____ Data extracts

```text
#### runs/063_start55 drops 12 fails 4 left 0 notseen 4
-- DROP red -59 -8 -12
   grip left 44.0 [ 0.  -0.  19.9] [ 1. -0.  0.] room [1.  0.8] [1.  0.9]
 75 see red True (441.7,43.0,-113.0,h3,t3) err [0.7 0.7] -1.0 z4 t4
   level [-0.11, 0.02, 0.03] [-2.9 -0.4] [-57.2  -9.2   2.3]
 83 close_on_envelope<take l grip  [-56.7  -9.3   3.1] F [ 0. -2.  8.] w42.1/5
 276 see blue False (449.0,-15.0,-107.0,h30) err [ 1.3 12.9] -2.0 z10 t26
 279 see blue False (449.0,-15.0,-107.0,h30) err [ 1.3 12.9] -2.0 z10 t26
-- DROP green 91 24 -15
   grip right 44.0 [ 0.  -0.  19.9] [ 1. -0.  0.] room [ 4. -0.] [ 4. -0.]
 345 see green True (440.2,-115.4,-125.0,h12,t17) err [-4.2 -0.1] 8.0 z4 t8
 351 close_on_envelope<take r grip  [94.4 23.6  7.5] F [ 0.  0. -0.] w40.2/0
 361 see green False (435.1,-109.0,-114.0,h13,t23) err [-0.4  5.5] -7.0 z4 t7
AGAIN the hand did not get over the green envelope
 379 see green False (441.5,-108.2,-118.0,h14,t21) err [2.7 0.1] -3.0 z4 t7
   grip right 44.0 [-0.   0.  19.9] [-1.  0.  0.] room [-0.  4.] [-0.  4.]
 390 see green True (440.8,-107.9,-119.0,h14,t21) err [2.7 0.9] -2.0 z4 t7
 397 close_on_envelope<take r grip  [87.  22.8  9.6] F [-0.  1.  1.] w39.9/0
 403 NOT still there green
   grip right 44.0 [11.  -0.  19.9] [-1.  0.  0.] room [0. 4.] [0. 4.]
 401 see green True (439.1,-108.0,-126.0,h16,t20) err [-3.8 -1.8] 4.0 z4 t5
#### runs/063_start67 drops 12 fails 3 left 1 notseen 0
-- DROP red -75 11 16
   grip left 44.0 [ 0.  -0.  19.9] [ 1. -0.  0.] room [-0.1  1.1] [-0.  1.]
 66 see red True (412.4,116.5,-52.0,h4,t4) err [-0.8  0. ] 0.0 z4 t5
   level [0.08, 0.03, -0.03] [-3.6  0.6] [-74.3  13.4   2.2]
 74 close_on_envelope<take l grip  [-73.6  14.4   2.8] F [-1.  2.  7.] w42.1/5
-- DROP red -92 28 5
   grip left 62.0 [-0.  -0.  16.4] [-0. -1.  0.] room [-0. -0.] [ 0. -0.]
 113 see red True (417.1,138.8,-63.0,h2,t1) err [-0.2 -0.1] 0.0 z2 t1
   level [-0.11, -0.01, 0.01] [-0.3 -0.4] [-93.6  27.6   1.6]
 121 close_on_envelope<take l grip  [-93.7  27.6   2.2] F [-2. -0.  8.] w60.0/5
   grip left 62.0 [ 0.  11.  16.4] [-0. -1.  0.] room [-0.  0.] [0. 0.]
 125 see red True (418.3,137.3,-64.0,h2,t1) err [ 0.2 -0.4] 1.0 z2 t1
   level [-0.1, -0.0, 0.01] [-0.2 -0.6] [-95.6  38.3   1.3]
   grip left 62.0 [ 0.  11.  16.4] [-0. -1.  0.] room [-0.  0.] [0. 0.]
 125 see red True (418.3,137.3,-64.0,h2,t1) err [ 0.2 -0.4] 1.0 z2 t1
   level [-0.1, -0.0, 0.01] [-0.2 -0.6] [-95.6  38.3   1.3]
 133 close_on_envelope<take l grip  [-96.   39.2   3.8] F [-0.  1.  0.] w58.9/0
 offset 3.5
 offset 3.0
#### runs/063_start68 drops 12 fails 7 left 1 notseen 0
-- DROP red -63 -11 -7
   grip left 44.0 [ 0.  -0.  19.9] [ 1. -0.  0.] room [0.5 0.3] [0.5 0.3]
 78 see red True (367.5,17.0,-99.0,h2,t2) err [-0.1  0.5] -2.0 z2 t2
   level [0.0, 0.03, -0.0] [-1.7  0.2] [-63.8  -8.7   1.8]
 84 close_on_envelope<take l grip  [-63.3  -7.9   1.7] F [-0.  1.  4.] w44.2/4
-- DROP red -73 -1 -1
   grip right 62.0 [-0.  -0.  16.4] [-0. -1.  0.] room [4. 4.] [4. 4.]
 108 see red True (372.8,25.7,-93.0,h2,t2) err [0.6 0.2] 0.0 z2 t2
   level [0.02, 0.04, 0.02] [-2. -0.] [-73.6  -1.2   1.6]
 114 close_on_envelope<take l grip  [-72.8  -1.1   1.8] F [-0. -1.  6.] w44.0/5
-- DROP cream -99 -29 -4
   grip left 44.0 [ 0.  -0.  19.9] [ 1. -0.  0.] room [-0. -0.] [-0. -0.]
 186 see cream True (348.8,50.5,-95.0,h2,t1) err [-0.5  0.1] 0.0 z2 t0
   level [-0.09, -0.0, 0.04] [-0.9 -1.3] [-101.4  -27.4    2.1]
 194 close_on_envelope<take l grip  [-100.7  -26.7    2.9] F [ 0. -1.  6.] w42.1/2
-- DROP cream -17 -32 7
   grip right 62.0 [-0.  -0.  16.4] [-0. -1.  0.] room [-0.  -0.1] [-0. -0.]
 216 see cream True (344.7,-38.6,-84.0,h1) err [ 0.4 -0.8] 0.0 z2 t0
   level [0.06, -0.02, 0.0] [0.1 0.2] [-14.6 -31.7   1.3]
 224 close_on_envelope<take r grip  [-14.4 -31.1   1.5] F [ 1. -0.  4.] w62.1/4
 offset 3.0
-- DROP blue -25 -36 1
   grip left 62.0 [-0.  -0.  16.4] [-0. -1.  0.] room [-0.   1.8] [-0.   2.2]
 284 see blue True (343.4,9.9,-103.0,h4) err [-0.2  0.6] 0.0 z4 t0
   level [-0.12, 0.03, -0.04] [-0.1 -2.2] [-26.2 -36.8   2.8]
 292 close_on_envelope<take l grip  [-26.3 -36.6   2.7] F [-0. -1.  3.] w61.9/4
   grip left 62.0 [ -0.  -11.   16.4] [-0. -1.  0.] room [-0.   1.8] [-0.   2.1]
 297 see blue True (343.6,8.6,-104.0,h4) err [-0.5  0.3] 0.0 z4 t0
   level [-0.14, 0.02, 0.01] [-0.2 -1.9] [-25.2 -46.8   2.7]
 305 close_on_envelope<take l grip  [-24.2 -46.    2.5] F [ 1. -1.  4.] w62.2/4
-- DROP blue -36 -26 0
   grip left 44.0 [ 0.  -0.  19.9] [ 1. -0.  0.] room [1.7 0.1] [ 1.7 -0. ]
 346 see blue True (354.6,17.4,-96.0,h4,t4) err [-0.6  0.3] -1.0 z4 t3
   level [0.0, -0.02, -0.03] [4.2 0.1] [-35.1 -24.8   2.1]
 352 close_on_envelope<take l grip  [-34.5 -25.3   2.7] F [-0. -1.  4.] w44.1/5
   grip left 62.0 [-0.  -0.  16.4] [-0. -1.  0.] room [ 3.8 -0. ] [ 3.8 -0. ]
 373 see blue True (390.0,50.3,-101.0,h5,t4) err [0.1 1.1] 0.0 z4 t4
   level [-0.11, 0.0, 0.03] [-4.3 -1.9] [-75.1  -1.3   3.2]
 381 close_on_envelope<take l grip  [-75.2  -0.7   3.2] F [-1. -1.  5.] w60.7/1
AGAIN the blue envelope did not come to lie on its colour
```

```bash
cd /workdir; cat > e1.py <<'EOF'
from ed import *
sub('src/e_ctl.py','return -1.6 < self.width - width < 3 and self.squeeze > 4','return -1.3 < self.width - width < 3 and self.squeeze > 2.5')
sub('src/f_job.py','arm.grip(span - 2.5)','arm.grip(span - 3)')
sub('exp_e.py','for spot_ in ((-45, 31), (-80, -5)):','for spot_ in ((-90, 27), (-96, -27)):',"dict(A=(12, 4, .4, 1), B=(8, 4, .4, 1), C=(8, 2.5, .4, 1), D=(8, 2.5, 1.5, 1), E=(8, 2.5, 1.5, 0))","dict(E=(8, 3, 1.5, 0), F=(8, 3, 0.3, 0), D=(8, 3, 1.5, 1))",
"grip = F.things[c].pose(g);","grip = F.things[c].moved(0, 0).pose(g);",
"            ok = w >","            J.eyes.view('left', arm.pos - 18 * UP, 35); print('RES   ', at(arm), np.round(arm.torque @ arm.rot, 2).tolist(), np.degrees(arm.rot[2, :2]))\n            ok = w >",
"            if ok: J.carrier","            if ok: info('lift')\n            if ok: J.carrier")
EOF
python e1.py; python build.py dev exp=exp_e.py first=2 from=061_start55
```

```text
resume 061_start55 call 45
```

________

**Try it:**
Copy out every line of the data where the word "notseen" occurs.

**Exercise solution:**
#### runs/063_start55 drops 12 fails 4 left 0 notseen 4
#### runs/063_start67 drops 12 fails 3 left 1 notseen 0
#### runs/063_start68 drops 12 fails 7 left 1 notseen 0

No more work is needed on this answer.